Lo último en basura
Algo estaba podrido en el reino de España, pero ya no hay que asquearse. Dos importantísimos saneadores, el presidente del Gobierno y el presidente de Tele 5, se han pronunciado en contra del principal foco de podredumbre, la televisión-basura. El dato es crucial en la medida en que Aznar es el supremo responsable de un partido cuyo acceso y permanencia en el poder han marcado el predominio de dicho tipo de programación, en muchos casos pagada por el contribuyente, y el máximo responsable de Tele 5, Paolo Vasile, ejercía en sus declaraciones esa rara -en nuestro país- figura de la retórica que es la autocrítica, dirigida a un concurso difundido por su cadena. De momento, el cordón sanitario que denuncias de tan elevado rango hacía presumir no se ha concretado en curas milagrosas ni operaciones de cirugía estética en la masa de los contenidos televisivos, pero quizá es pronto. En septiembre nos veremos todos las caras, y también con el nuevo comienzo de temporada se verá si el (a mi entender) mayor foco de putrefacción nacional se regenera o sigue su pestilente curso actual. Me refiero, naturalmente, al fútbol; no al deporte, sino al resorte de su instauración como paradigma de nuestra sociedad.
Una de las razones, por no decir la única, que hace odiosos -incluso a fieles seguidores en momentos de arrepentimiento o vergüenza ajena- programas como Hotel Glándula, Salsa Crónica, Glam Hermano o similares, es la del ejemplo. Tragarse cada noche una porción de mierda televisada no es, si se recapacita, demasiado grave para adultos consentidores, pero, ¿qué pasa con la juventud? Hasta las espectadoras más acérrimas de Glámbula y los abonados más conspicuos a La isla de los marcianos se ponen circunspectos cuando se entra en el espacio educacional y formativo; por común acuerdo, semejantes programas no pueden más que hacer daño a los menores. Yo, que no soy sociólogo ni obispo católico, ni siquiera padre probo, estoy de acuerdo con esos colectivos de los que nunca seré miembro, aunque me aceptaran. El problema de raíz que hasta los más ligeros e inocuos programas de entretenimiento chismoso-musical -como, por ejemplo, Un paso adelante- provocan es el del modelo de comportamiento propuesto abierta o solapadamente a los niños, adolescentes, y, por qué no reconocerlo, a los telespectadores maduros, también susceptibles de exposición a la lluvia dorada del dinero fácil, el éxito fácil, el exhibicionismo fácil, la injuria fácil. En lo anecdótico, el modelo generado por emisiones de ese estilo se manifiesta en peinados, atuendos y expresiones copiadas, en discos o (supuestos) libros comprados a mansalva; nada apocalípticamente grave ni irreversible. Lo profundamente nocivo y duradero es la moral de triunfo inculcada, el apogeo de una concepción publicitaria de la vida, el alarde de las nociones de competición salvaje, vulgaridad en la expresión de lo privado y sistemática "subasta del espíritu", como en el verso de Emily Dickinson, que no imaginó la muy ingenua en toda su visionaria poesía las pujas a que se llegaría en la venta de las almas y los cuerpos.

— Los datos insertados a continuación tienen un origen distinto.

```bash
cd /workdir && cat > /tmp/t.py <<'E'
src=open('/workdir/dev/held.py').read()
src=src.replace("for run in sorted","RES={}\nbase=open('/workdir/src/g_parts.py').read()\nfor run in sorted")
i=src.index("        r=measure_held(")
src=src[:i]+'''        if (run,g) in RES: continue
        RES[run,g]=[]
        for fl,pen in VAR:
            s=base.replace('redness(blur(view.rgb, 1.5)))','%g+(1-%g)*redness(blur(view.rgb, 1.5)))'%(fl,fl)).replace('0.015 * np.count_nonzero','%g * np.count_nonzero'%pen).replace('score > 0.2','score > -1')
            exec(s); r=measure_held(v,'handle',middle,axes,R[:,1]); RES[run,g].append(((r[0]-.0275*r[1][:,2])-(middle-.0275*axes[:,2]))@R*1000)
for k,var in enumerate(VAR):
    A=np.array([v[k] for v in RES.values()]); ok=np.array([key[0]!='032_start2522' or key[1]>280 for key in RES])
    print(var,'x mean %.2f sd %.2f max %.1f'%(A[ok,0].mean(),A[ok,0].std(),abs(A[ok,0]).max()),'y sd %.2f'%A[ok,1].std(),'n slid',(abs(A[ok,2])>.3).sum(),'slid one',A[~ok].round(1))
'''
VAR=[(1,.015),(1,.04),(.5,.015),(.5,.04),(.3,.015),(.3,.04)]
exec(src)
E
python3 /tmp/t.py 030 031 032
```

Ahora bien, la tele-basura, por mucho que se consuma y se produzca, tiene mala prensa, y la condena tanto de Aznar como de alguno de sus propios mamporreros viene a indicar ese tenue soplido de desagrado que alienta aun en los olfatos más estragados. Pero, ¿y la fetidez que despide hoy el fútbol?
Se han oído, es verdad, voces contrariadas (algunas de futboleros acreditados) por la bochornosa secuencia de sucesos posteriores a la proclamación del Real Madrid como campeón de la Liga el pasado 22 de junio, en la que destaca la altanería, propia de un cuatrero del Oeste, del jugador Raúl, y las amenazas de Hierro, para más inri graduado como capitán del equipo. Esas muestras de matonismo soez han disimulado un poco el recuento (habitual) de este tipo de triunfos (habituales): el elevado gasto de diseño y levantamiento de la pasarela de protección de la Cibeles, el drástico corte del tráfico en el centro de Madrid iniciado cuando el partido estaba en el primer cuarto de hora, la paralización ciudadana y el insoportable follón posteriores a la victoria, sin contar, claro, esa primera partida de desperfectos (los gastos no se mencionan) dada a conocer por el Ayuntamiento: 52.350 kilos de basura (balompédica, no catódica) dejados por los madridistas en su celebración, 2.500 metros cuadrados de zona verde destrozados, todo recogido y restaurado con cierta celeridad y a un coste público que adivinamos cuantioso y desde luego desproporcionado a las actividades gamberras de un club privado y multimillonario (en el que tampoco yo me inscribiría nunca).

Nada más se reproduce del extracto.